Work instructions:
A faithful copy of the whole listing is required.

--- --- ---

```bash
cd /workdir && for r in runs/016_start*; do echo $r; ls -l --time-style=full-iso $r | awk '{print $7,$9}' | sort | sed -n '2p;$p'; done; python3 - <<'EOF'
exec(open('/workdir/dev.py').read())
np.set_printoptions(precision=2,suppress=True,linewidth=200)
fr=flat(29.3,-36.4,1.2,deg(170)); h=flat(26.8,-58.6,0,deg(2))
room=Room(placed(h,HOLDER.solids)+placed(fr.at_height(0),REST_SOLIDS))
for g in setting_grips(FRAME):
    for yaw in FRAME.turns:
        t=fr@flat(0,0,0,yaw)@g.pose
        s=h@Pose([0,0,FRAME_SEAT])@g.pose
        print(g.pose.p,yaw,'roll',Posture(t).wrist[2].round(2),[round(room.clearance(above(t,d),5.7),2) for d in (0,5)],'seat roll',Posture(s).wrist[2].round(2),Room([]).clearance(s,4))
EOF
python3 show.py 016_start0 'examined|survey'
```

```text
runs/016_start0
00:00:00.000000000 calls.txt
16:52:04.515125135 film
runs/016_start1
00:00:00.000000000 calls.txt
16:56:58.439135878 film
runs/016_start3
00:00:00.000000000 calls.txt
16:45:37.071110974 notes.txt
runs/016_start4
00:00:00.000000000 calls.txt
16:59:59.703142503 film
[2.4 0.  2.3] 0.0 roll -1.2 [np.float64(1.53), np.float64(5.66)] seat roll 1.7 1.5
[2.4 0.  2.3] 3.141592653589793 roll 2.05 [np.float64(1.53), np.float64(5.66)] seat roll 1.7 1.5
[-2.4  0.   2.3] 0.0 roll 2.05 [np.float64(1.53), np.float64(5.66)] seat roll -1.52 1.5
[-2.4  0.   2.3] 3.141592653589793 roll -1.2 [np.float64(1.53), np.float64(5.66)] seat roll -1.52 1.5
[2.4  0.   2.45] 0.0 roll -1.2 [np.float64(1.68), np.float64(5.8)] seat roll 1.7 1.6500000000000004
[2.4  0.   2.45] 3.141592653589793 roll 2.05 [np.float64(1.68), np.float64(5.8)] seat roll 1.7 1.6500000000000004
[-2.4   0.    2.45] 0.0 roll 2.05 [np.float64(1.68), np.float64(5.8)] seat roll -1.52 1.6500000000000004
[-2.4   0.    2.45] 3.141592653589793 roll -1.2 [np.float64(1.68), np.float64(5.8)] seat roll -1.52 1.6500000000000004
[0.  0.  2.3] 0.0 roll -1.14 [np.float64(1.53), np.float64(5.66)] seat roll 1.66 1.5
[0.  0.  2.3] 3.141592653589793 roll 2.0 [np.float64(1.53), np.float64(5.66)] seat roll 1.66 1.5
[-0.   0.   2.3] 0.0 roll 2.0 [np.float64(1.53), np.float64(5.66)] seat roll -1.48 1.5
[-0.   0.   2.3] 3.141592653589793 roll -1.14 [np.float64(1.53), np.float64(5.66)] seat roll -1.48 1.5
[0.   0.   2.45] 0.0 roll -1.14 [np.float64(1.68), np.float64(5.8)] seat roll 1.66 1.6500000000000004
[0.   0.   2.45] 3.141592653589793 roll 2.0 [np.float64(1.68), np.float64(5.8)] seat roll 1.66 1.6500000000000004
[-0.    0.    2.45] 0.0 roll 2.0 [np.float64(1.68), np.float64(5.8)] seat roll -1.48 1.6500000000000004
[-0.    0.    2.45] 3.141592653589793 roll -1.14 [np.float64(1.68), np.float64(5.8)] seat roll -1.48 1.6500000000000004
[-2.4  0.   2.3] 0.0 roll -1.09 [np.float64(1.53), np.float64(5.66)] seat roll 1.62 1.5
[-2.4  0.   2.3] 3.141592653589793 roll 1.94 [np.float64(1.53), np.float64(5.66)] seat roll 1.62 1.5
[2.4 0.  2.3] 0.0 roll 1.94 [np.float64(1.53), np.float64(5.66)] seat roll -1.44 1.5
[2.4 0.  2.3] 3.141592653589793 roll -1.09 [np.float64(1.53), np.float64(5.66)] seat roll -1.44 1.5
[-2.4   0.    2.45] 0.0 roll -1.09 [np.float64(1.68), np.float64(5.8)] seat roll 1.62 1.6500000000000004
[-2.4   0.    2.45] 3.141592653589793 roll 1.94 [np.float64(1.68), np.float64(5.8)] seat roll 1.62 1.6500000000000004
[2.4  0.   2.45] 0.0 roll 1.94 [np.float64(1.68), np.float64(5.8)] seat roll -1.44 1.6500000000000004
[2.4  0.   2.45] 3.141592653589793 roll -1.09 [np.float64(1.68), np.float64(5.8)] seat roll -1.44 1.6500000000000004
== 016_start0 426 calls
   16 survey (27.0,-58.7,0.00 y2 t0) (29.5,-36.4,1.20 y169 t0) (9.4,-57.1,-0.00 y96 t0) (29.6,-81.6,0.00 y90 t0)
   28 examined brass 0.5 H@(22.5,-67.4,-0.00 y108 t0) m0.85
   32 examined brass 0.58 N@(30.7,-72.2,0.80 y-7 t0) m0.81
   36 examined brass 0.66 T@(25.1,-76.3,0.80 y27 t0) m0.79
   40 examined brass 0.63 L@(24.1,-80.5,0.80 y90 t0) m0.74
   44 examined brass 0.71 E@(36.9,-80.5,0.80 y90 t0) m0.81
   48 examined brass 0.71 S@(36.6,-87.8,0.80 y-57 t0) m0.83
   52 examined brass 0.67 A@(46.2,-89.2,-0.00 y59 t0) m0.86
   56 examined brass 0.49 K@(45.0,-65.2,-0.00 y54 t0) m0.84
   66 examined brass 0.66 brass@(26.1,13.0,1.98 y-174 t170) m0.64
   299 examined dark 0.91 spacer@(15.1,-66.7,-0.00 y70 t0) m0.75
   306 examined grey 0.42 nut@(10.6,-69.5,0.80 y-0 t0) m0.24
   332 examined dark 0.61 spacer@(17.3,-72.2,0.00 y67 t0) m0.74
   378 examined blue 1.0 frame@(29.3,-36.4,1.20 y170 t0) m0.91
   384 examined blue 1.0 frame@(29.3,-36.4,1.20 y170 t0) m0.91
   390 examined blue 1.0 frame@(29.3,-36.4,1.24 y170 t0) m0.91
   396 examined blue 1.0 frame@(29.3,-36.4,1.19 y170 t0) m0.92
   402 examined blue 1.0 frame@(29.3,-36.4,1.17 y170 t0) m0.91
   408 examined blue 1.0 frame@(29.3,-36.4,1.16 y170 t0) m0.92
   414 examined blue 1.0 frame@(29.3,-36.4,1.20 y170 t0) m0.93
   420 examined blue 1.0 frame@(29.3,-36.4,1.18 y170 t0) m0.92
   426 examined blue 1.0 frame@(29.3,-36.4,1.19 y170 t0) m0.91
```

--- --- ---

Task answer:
```bash
cd /workdir && for r in runs/016_start*; do echo $r; ls -l --time-style=full-iso $r | awk '{print $7,$9}' | sort | sed -n '2p;$p'; done; python3 - <<'EOF'
exec(open('/workdir/dev.py').read())
np.set_printoptions(precision=2,suppress=True,linewidth=200)
fr=flat(29.3,-36.4,1.2,deg(170)); h=flat(26.8,-58.6,0,deg(2))
room=Room(placed(h,HOLDER.solids)+placed(fr.at_height(0),REST_SOLIDS))
for g in setting_grips(FRAME):
    for yaw in FRAME.turns:
        t=fr@flat(0,0,0,yaw)@g.pose
        s=h@Pose([0,0,FRAME_SEAT])@g.pose
        print(g.pose.p,yaw,'roll',Posture(t).wrist[2].round(2),[round(room.clearance(above(t,d),5.7),2) for d in (0,5)],'seat roll',Posture(s).wrist[2].round(2),Room([]).clearance(s,4))
EOF
python3 show.py 016_start0 'examined|survey'
```

```text
runs/016_start0
00:00:00.000000000 calls.txt
16:52:04.515125135 film
runs/016_start1
00:00:00.000000000 calls.txt
16:56:58.439135878 film
runs/016_start3
00:00:00.000000000 calls.txt
16:45:37.071110974 notes.txt
runs/016_start4
00:00:00.000000000 calls.txt
16:59:59.703142503 film
[2.4 0.  2.3] 0.0 roll -1.2 [np.float64(1.53), np.float64(5.66)] seat roll 1.7 1.5
[2.4 0.  2.3] 3.141592653589793 roll 2.05 [np.float64(1.53), np.float64(5.66)] seat roll 1.7 1.5
[-2.4  0.   2.3] 0.0 roll 2.05 [np.float64(1.53), np.float64(5.66)] seat roll -1.52 1.5
[-2.4  0.   2.3] 3.141592653589793 roll -1.2 [np.float64(1.53), np.float64(5.66)] seat roll -1.52 1.5
[2.4  0.   2.45] 0.0 roll -1.2 [np.float64(1.68), np.float64(5.8)] seat roll 1.7 1.6500000000000004
[2.4  0.   2.45] 3.141592653589793 roll 2.05 [np.float64(1.68), np.float64(5.8)] seat roll 1.7 1.6500000000000004
[-2.4   0.    2.45] 0.0 roll 2.05 [np.float64(1.68), np.float64(5.8)] seat roll -1.52 1.6500000000000004
[-2.4   0.    2.45] 3.141592653589793 roll -1.2 [np.float64(1.68), np.float64(5.8)] seat roll -1.52 1.6500000000000004
[0.  0.  2.3] 0.0 roll -1.14 [np.float64(1.53), np.float64(5.66)] seat roll 1.66 1.5
[0.  0.  2.3] 3.141592653589793 roll 2.0 [np.float64(1.53), np.float64(5.66)] seat roll 1.66 1.5
[-0.   0.   2.3] 0.0 roll 2.0 [np.float64(1.53), np.float64(5.66)] seat roll -1.48 1.5
[-0.   0.   2.3] 3.141592653589793 roll -1.14 [np.float64(1.53), np.float64(5.66)] seat roll -1.48 1.5
[0.   0.   2.45] 0.0 roll -1.14 [np.float64(1.68), np.float64(5.8)] seat roll 1.66 1.6500000000000004
[0.   0.   2.45] 3.141592653589793 roll 2.0 [np.float64(1.68), np.float64(5.8)] seat roll 1.66 1.6500000000000004
[-0.    0.    2.45] 0.0 roll 2.0 [np.float64(1.68), np.float64(5.8)] seat roll -1.48 1.6500000000000004
[-0.    0.    2.45] 3.141592653589793 roll -1.14 [np.float64(1.68), np.float64(5.8)] seat roll -1.48 1.6500000000000004
[-2.4  0.   2.3] 0.0 roll -1.09 [np.float64(1.53), np.float64(5.66)] seat roll 1.62 1.5
[-2.4  0.   2.3] 3.141592653589793 roll 1.94 [np.float64(1.53), np.float64(5.66)] seat roll 1.62 1.5
[2.4 0.  2.3] 0.0 roll 1.94 [np.float64(1.53), np.float64(5.66)] seat roll -1.44 1.5
[2.4 0.  2.3] 3.141592653589793 roll -1.09 [np.float64(1.53), np.float64(5.66)] seat roll -1.44 1.5
[-2.4   0.    2.45] 0.0 roll -1.09 [np.float64(1.68), np.float64(5.8)] seat roll 1.62 1.6500000000000004
[-2.4   0.    2.45] 3.141592653589793 roll 1.94 [np.float64(1.68), np.float64(5.8)] seat roll 1.62 1.6500000000000004
[2.4  0.   2.45] 0.0 roll 1.94 [np.float64(1.68), np.float64(5.8)] seat roll -1.44 1.6500000000000004
[2.4  0.   2.45] 3.141592653589793 roll -1.09 [np.float64(1.68), np.float64(5.8)] seat roll -1.44 1.6500000000000004
== 016_start0 426 calls
   16 survey (27.0,-58.7,0.00 y2 t0) (29.5,-36.4,1.20 y169 t0) (9.4,-57.1,-0.00 y96 t0) (29.6,-81.6,0.00 y90 t0)
   28 examined brass 0.5 H@(22.5,-67.4,-0.00 y108 t0) m0.85
   32 examined brass 0.58 N@(30.7,-72.2,0.80 y-7 t0) m0.81
   36 examined brass 0.66 T@(25.1,-76.3,0.80 y27 t0) m0.79
   40 examined brass 0.63 L@(24.1,-80.5,0.80 y90 t0) m0.74
   44 examined brass 0.71 E@(36.9,-80.5,0.80 y90 t0) m0.81
   48 examined brass 0.71 S@(36.6,-87.8,0.80 y-57 t0) m0.83
   52 examined brass 0.67 A@(46.2,-89.2,-0.00 y59 t0) m0.86
   56 examined brass 0.49 K@(45.0,-65.2,-0.00 y54 t0) m0.84
   66 examined brass 0.66 brass@(26.1,13.0,1.98 y-174 t170) m0.64
   299 examined dark 0.91 spacer@(15.1,-66.7,-0.00 y70 t0) m0.75
   306 examined grey 0.42 nut@(10.6,-69.5,0.80 y-0 t0) m0.24
   332 examined dark 0.61 spacer@(17.3,-72.2,0.00 y67 t0) m0.74
   378 examined blue 1.0 frame@(29.3,-36.4,1.20 y170 t0) m0.91
   384 examined blue 1.0 frame@(29.3,-36.4,1.20 y170 t0) m0.91
   390 examined blue 1.0 frame@(29.3,-36.4,1.24 y170 t0) m0.91
   396 examined blue 1.0 frame@(29.3,-36.4,1.19 y170 t0) m0.92
   402 examined blue 1.0 frame@(29.3,-36.4,1.17 y170 t0) m0.91
   408 examined blue 1.0 frame@(29.3,-36.4,1.16 y170 t0) m0.92
   414 examined blue 1.0 frame@(29.3,-36.4,1.20 y170 t0) m0.93
   420 examined blue 1.0 frame@(29.3,-36.4,1.18 y170 t0) m0.92
   426 examined blue 1.0 frame@(29.3,-36.4,1.19 y170 t0) m0.91
```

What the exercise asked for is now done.